At Poetry, a monthly journal that turns 100 next year, circulation has tripled to 30,000 since 2002—a big number for any literary magazine, particularly one devoted to poetry. Its revamped website claims approximately 5m unique users annually. But Poetry is in a rare position, having received a gift worth some $200m pledged in 2002 by Ruth Lilly, a pharmaceutical heiress. Many literary journals are struggling, especially after budget cuts at the universities that tend to fund them. Still, some 1,000 literary magazines in America are “thriving”, according to the Council of Literary Magazines and Presses. This is more important than it sounds. Though literary journals are often seen as too esoteric to be relevant, they regularly discover and publish emerging authors. Salamander, for example, published early short stories from an unknown writer named Jhumpa Lahiri, who then went on to win a Pulitzer.

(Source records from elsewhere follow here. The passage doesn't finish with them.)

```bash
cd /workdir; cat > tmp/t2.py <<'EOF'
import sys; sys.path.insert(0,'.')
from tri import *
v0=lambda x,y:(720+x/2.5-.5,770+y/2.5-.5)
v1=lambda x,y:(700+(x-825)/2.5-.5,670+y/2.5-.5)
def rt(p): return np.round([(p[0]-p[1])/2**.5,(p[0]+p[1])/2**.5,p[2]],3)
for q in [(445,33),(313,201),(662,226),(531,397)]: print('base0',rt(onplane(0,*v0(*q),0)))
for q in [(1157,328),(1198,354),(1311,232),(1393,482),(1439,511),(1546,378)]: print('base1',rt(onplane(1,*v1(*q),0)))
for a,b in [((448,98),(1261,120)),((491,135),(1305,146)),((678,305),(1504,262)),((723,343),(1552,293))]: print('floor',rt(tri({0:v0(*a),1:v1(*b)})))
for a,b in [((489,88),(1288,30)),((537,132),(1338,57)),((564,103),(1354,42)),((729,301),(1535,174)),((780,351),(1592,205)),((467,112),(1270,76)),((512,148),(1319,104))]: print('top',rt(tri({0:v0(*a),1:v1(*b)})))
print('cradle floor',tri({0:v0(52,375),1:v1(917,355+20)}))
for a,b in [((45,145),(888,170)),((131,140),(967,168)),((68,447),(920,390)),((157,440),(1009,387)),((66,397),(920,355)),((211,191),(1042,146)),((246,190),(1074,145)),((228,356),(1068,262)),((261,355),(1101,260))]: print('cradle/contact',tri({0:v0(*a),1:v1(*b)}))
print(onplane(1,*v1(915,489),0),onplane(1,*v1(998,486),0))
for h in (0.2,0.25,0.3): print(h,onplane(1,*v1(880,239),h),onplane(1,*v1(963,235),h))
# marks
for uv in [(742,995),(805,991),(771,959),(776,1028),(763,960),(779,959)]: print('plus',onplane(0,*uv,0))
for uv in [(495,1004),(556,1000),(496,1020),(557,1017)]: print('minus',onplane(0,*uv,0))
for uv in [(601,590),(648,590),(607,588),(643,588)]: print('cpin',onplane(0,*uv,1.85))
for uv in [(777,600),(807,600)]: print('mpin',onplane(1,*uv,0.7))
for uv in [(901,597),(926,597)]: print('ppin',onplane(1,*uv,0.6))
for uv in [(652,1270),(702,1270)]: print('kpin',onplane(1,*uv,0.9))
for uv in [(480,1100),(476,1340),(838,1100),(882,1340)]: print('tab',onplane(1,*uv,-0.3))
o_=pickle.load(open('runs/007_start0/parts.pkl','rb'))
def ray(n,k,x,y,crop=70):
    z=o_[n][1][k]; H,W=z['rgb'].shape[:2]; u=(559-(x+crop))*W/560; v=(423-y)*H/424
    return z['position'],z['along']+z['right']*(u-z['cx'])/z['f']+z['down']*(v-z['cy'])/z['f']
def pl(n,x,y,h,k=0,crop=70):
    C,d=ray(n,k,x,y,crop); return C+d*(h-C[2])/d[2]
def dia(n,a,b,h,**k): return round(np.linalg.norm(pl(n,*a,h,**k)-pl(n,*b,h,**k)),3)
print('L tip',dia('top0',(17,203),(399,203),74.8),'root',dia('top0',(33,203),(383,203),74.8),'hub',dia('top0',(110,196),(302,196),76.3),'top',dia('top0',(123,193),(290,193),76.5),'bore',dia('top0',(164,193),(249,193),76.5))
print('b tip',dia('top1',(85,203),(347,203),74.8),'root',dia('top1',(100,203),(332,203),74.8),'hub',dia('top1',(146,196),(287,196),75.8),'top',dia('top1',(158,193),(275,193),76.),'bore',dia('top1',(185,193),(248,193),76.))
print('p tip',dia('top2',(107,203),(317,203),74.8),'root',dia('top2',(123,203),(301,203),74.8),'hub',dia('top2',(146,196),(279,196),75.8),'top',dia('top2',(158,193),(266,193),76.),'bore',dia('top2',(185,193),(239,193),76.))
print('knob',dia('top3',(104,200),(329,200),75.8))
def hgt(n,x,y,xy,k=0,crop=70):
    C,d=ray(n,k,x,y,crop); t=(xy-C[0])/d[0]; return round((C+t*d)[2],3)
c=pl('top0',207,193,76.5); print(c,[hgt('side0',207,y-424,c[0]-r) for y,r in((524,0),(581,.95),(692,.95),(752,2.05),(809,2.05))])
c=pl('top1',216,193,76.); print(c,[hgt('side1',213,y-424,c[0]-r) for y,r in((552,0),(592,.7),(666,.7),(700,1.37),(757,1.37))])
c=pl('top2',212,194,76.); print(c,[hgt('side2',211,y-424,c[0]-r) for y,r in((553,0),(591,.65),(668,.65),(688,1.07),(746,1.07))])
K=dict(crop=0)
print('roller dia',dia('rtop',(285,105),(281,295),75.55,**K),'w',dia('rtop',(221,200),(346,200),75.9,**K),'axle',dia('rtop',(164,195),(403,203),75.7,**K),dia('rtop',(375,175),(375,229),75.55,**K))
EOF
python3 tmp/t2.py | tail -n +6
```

The digital age presents an opportunity for literary publishers, which are smaller and nimbler than large, mainstream ones. “They have more freedom to experiment in the digital domain,” said Jamie Schwartz, managing director of the council.

Despite these digital promises, the Printers’ Ball was a place where nostalgia could reign. In one corner, partygoers were incredibly keen to soak a Kindle e-reader in a dunking contraption resembling a guillotine. “I resent Kindles for contributing to the decline of print media,” complained one e-dunker. Those who chose to dunk a print book instead were practical about it. “It was ‘Tess of the d’Urbervilles’,” explained one. “The Kindle is the future,” said another.